Cae la noche. O digámoslo
con una palabra inglesa, para variar: nightfall. Paulatino enmudecimiento de la
ciudad de dos millones de habitantes. No se produce un apagón, pero hay muy
pocas luces, al menos en las viviendas. (Una de las belicosas reporteras del Spiegel,
llegada días después a Belgrado desde la seguramente más oscura Priština,
comparará el aspecto de la ciudad con el de Las Vegas). La recepción y el bar
del hotel Moskva están a oscuras. El bar cerrará enseguida. Casi todos los
empleados se disponen a emprender el camino a casa. Pero durante un rato nos
mantenemos reunidos allí abajo; ahora somos tres: se ha unido a nosotros Boris
Iljenko, un amigo de Belgrado, escribiría, si esta palabra –amigo– no hubiese
quedado invalidada por tanta solidaridad fingida e hipócrita. Boris Iljenko es
desde hace años delegado cultural de Yugoslavia en el extranjero, director de
un instituto equivalente al que los alemanes llaman Goethe Institut; los
franceses, Centre Culturel...; los españoles, Instituto Cervantes, etc.

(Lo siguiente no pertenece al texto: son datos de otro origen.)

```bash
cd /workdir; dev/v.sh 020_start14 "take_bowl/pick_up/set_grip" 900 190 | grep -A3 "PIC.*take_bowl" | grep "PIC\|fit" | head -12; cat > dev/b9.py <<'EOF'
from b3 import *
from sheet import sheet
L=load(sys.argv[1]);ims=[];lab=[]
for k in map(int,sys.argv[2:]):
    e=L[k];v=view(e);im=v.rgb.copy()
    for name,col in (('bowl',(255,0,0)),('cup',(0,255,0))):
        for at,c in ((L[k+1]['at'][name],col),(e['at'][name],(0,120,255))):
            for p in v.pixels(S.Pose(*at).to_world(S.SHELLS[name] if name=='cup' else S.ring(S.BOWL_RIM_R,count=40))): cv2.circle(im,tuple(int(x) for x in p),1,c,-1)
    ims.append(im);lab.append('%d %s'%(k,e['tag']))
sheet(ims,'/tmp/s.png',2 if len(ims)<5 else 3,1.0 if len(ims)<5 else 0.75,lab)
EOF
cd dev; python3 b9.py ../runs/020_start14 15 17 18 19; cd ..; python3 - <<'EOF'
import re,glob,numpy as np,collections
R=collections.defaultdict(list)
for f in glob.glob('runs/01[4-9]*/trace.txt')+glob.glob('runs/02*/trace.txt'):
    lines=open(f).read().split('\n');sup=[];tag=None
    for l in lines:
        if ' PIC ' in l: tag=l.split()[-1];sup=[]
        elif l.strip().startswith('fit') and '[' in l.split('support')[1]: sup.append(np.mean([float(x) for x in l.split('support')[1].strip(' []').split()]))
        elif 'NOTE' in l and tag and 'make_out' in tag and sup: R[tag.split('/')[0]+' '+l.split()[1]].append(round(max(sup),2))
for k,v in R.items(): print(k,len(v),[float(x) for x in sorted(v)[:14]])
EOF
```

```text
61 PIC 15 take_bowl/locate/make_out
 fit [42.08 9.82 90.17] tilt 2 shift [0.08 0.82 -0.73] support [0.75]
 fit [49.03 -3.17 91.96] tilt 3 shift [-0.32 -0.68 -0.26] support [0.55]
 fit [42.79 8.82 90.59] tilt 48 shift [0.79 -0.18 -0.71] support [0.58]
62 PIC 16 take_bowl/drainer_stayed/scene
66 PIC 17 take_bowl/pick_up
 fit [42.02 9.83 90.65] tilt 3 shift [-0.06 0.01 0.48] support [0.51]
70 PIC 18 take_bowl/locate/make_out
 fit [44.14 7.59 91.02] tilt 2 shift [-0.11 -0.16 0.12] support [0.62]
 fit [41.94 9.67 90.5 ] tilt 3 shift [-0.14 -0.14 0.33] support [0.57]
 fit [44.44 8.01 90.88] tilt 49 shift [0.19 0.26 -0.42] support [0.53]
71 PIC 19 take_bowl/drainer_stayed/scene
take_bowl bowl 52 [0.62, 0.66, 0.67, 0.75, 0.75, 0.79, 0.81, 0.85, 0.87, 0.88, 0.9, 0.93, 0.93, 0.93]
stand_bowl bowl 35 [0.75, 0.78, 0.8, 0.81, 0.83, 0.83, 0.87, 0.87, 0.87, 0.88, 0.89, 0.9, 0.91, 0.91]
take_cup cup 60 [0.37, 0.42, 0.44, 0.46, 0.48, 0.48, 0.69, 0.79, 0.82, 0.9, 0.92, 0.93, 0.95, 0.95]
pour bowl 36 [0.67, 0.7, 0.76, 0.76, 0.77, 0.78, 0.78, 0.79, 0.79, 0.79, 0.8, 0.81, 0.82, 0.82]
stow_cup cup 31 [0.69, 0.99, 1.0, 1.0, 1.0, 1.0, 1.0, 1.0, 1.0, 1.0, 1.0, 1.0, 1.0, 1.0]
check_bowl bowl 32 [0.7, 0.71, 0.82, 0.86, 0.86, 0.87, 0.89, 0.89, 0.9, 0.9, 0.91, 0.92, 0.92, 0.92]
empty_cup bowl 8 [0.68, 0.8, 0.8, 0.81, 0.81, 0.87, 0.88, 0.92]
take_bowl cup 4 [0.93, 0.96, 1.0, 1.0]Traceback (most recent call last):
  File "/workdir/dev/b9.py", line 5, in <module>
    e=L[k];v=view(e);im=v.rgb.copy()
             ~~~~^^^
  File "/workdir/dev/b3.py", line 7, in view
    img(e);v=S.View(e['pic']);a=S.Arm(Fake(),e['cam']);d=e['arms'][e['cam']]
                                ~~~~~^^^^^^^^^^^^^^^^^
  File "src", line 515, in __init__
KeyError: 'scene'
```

Solíamos comunicarnos preferentemente en francés, el idioma extranjero que
Boris domina mejor. Sin embargo, esta noche del 1 de abril de 1999, noveno día
de la guerra contra Yugoslavia, Boris apenas consigue pronunciar una palabra en
francés, y tampoco en alemán o en inglés (a pesar de saber estos idiomas
bastante bien), y no es intencionadamente como le ocurre esto, sino porque,
tras esta semana de bombardeos, se le han olvidado todos los idiomas
extranjeros. Como mucho consigue balbucearlos. Extraño balbuceo el de este
robusto sesentón. Entre risas se suelta la corbata: a la camisa le faltan los
botones de arriba. Su famoso y bregado portafolios de agregado cultural está
hecho trizas. Boris Iljenko procede de Voivodina. Su padre –nótese el apellido–
procedía de Ucrania, su madre era serbia. Está casado, tiene una hija y un
hijo, ambos todavía estudiantes. Desde que las bombas caen, la familia apenas
ha pasado una noche reunida: la de ayer, por ejemplo, la pasó su mujer en el
sótano; la hija, con una familia amiga en el refugio de otro barrio de
Belgrado; el hijo estuvo toda la noche escuchando música con otros chicos en el
piso de unos amigos; y él, Boris, se quedó a solas en el piso familiar, a pesar
de las bombas, etc.
Mi vieja aversión a la
palabra paseo. Por una vez, sin embargo, la palabra era adecuada para esa forma
de andar de nosotros tres, primero, después fuimos cuatro y cinco, por el
Belgrado nocturno, casi vacío y extrañamente desprovisto de “planes”, siguiendo
la Ulica Knez Mihajlova hacia el fuerte de Kalemegdan. El McDonalds está sin
cristales, tapado con tablas de madera, el rótulo destrozado. (En relación a
esto, días más tarde, en un periódico francés, holandés, español, otra
aguerrida reportera escribía sobre los conciertos que se celebraban en la plaza
de la República, adonde la periodista acudió únicamente, al parecer, para
buscar indicios acusatorios contra la obcecada juventud de Belgrado: “Después
de los conciertos contra Estados Unidos la plaza se ve cubierta de latas de
Coca-Cola”. Respecto a esto, no es cierto, me permito asegurar por una vez. No
me lo creo. Al menos una cosa han conseguido las bombas: que la juventud de
esta parte del mundo esté curada de Coca-Cola y de McDonalds. ¡Ojo, antiamericano!).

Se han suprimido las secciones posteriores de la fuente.